Hildegard Esslinger: Linien 1 | Ausstellung im Bellevue-Saal Wiesbaden

Hildegard Esslinger: Linien 1

Linien

18. Januar bis 28. Januar 2001
Hildegard Esslinger, Stuttgart | 
Zeichnung, Installation

Kunst liegt auf der Straße. Was andere mit Füßen treten, wird bei Hildegard Esslinger Teil ihrer poetischen kleinen Bilder: Markierungsstreifen, Gullydeckel, Pfützen, Öllachen und Papierfetzen holt die Stuttgarter Malerin mit zartem und völlig unkonstruktivem Kreidestrich aus der Bedeutungslosigkeit. „Linien“ heißt die aktuelle Ausstellung der 62-jährigen Malerin im Bellevue-Saal.

Die gebürtige Danzigerin, die erst 41-jährig mit einem Malerei-Studium an der Stuttgarter Akademie begann, zeichnet auf Asphalt. Da machen drei wackelige Dreiecke ein konkretes Stück Zebrastreifen zu einem geheimnisvollen Zeichen, windet sich ein Linienpaar in Ohrformum ein weggeworfenes Papiertaschentuch, wiederholt der amöbenhaft amorphe Kringel die Form einer Lache. Dem Vorhandenen fügt Esslinger zerbrechliche Strichlein hinzu, die sich hier und da auch mal zur kleinen geometrischen Fläche verdichten. Bei aller Feinheit haben die Linien doch so viel Kraft, dass sie Bedeutungs- und Nutzlosem die Zufälligkeit nehmen und neue Gestalt geben können. Esslingers Objets trouvés hängen natürlich nicht in natura an den Wänden des Bellevue-Saals, sondern in Form von knapp Din-A4 großen Fotos. Was die Bilder noch lange nicht zur Foto-Kunst macht. Die Kamera dient allein zur Bewahrung des Vergänglichen. Neuen Wert erhält auf diese Weise auch der Bilduntergrund: Esslinger zeigt, dass Asphalt überraschend viele Farben haben und dunkeltaubenblau, anthrazit oder braun-bunt-gesprenkelt schimmern kann. Außerdem gibt die körnige Beschaffenheit den zweidimensionalen Kompositionen Struktur und Tiefe.

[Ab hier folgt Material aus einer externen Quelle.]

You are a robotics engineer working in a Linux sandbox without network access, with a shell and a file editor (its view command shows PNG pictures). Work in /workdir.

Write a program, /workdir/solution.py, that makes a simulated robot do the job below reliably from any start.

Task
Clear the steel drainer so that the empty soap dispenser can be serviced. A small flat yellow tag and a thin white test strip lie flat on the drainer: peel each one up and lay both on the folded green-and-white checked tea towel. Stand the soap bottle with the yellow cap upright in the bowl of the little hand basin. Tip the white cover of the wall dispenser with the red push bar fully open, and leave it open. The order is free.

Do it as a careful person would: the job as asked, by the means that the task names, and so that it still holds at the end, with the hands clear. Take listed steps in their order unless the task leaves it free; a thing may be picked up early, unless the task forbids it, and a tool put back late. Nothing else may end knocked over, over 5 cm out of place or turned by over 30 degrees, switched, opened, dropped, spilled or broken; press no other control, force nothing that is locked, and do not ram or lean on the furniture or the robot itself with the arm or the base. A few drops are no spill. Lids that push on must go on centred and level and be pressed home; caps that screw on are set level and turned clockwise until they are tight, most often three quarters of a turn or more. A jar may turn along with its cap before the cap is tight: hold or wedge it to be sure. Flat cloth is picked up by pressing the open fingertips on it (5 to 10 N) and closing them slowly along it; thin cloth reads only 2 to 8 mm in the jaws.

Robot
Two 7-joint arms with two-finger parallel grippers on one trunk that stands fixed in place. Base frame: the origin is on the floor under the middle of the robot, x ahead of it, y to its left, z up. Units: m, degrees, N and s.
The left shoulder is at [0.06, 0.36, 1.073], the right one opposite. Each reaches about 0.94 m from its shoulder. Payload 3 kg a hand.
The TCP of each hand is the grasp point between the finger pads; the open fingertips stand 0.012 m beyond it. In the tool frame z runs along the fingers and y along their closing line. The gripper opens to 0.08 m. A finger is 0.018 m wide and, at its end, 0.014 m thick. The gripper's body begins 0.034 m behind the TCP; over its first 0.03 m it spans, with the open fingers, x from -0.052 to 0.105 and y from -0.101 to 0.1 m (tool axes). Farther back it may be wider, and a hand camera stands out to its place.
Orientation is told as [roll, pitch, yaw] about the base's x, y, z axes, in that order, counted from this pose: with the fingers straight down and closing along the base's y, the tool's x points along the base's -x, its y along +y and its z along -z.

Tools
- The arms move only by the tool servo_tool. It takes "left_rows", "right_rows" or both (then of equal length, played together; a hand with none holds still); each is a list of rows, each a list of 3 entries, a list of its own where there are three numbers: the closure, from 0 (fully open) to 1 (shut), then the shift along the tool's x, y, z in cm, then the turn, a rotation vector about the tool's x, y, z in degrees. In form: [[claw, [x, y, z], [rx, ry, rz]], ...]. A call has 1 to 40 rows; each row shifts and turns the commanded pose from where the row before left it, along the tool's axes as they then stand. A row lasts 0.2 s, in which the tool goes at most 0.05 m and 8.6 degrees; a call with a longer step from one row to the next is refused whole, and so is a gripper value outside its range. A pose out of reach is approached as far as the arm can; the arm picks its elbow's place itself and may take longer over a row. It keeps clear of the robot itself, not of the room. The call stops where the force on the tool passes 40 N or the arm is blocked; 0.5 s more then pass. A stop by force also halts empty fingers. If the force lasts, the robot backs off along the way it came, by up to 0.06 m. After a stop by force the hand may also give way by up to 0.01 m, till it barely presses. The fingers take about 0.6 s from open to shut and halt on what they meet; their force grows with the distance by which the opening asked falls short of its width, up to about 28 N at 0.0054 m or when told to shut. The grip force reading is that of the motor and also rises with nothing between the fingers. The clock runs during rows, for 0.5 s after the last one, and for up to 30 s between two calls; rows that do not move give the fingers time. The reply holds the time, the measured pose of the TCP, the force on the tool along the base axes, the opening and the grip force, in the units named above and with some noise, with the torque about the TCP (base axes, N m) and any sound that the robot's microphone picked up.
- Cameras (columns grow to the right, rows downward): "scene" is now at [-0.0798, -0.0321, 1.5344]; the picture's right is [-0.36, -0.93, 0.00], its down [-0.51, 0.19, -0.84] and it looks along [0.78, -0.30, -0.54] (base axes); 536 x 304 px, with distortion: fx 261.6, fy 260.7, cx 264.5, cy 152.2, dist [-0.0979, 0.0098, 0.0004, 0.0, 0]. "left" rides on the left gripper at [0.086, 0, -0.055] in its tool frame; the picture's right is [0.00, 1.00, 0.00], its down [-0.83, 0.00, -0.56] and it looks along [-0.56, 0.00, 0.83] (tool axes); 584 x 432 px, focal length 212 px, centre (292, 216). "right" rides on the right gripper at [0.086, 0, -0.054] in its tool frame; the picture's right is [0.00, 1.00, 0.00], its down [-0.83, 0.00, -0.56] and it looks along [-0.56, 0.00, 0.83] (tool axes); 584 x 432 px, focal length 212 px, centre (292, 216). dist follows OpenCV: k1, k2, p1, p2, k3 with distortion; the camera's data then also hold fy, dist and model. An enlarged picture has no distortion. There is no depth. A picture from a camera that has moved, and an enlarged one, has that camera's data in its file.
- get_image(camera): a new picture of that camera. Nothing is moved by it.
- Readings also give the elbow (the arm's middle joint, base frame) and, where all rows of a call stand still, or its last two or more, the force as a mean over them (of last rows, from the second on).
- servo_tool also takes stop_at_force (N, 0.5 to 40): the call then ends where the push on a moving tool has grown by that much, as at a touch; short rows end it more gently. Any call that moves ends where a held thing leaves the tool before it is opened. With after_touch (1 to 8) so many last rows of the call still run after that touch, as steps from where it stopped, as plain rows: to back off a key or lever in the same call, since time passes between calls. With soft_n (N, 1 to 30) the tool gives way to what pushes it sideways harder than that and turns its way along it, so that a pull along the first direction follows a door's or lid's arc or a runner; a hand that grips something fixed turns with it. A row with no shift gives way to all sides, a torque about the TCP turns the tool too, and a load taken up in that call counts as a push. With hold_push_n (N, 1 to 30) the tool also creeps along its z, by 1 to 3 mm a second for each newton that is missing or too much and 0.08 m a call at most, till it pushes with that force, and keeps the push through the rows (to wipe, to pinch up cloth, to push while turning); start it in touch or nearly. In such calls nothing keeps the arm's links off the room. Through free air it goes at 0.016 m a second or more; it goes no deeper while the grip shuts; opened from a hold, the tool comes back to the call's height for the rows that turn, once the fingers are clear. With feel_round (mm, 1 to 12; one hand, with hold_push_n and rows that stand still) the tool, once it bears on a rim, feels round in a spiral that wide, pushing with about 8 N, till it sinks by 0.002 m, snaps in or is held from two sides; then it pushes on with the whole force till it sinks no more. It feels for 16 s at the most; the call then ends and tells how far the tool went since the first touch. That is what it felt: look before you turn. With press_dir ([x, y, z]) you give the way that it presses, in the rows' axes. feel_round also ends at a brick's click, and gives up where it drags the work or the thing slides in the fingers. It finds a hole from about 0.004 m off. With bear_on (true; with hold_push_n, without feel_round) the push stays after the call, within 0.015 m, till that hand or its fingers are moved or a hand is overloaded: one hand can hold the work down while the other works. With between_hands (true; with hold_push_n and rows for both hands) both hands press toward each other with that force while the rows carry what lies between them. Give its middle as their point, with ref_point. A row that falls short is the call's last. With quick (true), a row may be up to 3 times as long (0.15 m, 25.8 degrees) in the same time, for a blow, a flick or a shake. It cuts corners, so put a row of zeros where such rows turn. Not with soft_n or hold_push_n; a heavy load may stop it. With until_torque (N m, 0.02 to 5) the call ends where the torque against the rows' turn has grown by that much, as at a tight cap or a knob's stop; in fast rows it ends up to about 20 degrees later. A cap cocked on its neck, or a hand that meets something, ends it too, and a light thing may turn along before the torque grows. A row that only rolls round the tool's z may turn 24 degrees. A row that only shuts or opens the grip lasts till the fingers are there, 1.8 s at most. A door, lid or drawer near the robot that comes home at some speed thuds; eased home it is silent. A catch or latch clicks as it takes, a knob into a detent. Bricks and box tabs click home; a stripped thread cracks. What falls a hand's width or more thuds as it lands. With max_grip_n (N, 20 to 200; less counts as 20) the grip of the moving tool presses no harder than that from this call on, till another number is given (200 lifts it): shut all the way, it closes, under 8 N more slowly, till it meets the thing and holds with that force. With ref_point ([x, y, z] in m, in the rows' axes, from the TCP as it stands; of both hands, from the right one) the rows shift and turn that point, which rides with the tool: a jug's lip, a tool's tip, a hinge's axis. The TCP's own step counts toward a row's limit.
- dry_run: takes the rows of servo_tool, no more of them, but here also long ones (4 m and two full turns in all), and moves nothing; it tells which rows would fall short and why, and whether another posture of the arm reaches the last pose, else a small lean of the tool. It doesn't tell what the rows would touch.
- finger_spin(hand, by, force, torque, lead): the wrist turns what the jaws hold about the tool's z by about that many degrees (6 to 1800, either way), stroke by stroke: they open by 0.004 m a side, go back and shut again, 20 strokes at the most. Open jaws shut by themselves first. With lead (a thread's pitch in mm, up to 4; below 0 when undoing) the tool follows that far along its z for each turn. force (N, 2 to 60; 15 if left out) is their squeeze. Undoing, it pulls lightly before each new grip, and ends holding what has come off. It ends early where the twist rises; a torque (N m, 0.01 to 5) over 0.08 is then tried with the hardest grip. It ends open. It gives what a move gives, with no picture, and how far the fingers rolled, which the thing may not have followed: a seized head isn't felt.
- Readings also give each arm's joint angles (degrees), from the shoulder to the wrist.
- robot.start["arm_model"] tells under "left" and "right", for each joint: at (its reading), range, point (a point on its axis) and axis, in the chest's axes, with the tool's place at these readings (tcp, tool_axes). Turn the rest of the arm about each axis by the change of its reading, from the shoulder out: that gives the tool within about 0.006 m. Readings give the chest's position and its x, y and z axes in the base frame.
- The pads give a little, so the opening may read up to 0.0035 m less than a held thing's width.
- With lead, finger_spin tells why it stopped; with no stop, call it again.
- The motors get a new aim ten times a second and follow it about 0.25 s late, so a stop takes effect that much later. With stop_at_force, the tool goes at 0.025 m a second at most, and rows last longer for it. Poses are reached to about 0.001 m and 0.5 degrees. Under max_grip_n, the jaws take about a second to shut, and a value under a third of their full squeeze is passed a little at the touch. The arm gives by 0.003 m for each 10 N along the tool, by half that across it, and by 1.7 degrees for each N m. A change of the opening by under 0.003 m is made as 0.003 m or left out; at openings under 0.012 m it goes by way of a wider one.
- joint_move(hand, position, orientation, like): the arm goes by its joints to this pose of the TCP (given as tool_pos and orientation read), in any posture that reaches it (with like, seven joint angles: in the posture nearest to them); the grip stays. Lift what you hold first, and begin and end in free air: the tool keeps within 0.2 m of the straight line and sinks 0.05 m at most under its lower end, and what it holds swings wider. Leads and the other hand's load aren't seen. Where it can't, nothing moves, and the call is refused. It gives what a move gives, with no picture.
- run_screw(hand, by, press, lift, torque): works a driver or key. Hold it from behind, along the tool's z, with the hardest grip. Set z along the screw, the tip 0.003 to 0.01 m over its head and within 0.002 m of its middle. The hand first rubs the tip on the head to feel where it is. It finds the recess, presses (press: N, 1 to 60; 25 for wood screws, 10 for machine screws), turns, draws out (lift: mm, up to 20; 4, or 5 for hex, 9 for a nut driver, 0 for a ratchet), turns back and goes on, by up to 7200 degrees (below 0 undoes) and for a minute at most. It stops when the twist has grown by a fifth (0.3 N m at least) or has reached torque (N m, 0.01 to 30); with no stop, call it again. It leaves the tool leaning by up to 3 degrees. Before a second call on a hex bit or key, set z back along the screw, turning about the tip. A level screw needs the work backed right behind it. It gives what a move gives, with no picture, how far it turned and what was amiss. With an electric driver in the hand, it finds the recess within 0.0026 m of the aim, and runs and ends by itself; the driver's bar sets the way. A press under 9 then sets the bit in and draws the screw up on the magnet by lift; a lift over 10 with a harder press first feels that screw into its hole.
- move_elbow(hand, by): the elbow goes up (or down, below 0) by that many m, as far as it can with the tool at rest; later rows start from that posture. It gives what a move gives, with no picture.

Es sind im Bellevue-Saal noch zwei weitere Werkgruppen von Hildegard Esslinger ausgestellt. Ganze Linienbündel strömen über das japanpapierne Eierschalenweiß von zehn Folianten und geben ihre Verwandtschaft mit den Asphaltzeichnungen deutlich zu erkennen. Gar nicht so wesensfremd, wie sie zunächst scheinen, sind die leuchtend farbigen Ölbilder. Auch sie thematisieren die Linie, die in die Fläche dringt, sie durchschneidet oder umgibt. Fern jeglicher Strömung und von größter Eigen-Art gefallen am meisten aber die kleinen poetischen Kreidebilder.